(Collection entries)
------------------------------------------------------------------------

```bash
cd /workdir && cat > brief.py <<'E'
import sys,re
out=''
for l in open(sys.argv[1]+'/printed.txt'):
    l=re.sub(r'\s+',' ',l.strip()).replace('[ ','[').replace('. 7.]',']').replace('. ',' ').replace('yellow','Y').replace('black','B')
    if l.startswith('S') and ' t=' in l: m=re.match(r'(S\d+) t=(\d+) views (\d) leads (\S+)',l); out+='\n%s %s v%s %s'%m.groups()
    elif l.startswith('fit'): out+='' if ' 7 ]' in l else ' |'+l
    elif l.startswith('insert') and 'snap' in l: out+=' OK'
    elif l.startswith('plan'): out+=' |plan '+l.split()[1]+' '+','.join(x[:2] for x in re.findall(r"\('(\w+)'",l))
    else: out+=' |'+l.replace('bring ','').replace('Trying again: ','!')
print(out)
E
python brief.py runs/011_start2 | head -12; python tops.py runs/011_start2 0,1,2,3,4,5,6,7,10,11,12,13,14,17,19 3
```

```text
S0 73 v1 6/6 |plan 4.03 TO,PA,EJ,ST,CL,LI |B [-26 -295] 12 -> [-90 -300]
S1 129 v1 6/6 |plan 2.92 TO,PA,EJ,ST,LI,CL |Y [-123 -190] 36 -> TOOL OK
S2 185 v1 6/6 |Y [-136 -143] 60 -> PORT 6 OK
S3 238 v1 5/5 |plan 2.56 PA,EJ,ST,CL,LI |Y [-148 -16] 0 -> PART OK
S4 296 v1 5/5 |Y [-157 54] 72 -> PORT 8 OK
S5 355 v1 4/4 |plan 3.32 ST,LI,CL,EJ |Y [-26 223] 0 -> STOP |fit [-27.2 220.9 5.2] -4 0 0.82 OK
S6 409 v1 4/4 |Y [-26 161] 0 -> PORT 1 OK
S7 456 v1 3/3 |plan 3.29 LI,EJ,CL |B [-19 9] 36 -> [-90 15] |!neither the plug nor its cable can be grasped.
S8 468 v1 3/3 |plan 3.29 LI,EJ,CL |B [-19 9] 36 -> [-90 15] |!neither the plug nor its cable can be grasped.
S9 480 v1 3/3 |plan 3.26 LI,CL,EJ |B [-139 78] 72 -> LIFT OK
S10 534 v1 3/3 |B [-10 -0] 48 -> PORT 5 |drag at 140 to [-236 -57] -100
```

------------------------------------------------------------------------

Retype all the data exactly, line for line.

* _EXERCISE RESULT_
```bash
cd /workdir && cat > brief.py <<'E'
import sys,re
out=''
for l in open(sys.argv[1]+'/printed.txt'):
    l=re.sub(r'\s+',' ',l.strip()).replace('[ ','[').replace('. 7.]',']').replace('. ',' ').replace('yellow','Y').replace('black','B')
    if l.startswith('S') and ' t=' in l: m=re.match(r'(S\d+) t=(\d+) views (\d) leads (\S+)',l); out+='\n%s %s v%s %s'%m.groups()
    elif l.startswith('fit'): out+='' if ' 7 ]' in l else ' |'+l
    elif l.startswith('insert') and 'snap' in l: out+=' OK'
    elif l.startswith('plan'): out+=' |plan '+l.split()[1]+' '+','.join(x[:2] for x in re.findall(r"\('(\w+)'",l))
    else: out+=' |'+l.replace('bring ','').replace('Trying again: ','!')
print(out)
E
python brief.py runs/011_start2 | head -12; python tops.py runs/011_start2 0,1,2,3,4,5,6,7,10,11,12,13,14,17,19 3
```

```text
S0 73 v1 6/6 |plan 4.03 TO,PA,EJ,ST,CL,LI |B [-26 -295] 12 -> [-90 -300]
S1 129 v1 6/6 |plan 2.92 TO,PA,EJ,ST,LI,CL |Y [-123 -190] 36 -> TOOL OK
S2 185 v1 6/6 |Y [-136 -143] 60 -> PORT 6 OK
S3 238 v1 5/5 |plan 2.56 PA,EJ,ST,CL,LI |Y [-148 -16] 0 -> PART OK
S4 296 v1 5/5 |Y [-157 54] 72 -> PORT 8 OK
S5 355 v1 4/4 |plan 3.32 ST,LI,CL,EJ |Y [-26 223] 0 -> STOP |fit [-27.2 220.9 5.2] -4 0 0.82 OK
S6 409 v1 4/4 |Y [-26 161] 0 -> PORT 1 OK
S7 456 v1 3/3 |plan 3.29 LI,EJ,CL |B [-19 9] 36 -> [-90 15] |!neither the plug nor its cable can be grasped.
S8 468 v1 3/3 |plan 3.29 LI,EJ,CL |B [-19 9] 36 -> [-90 15] |!neither the plug nor its cable can be grasped.
S9 480 v1 3/3 |plan 3.26 LI,CL,EJ |B [-139 78] 72 -> LIFT OK
S10 534 v1 3/3 |B [-10 -0] 48 -> PORT 5 |drag at 140 to [-236 -57] -100
```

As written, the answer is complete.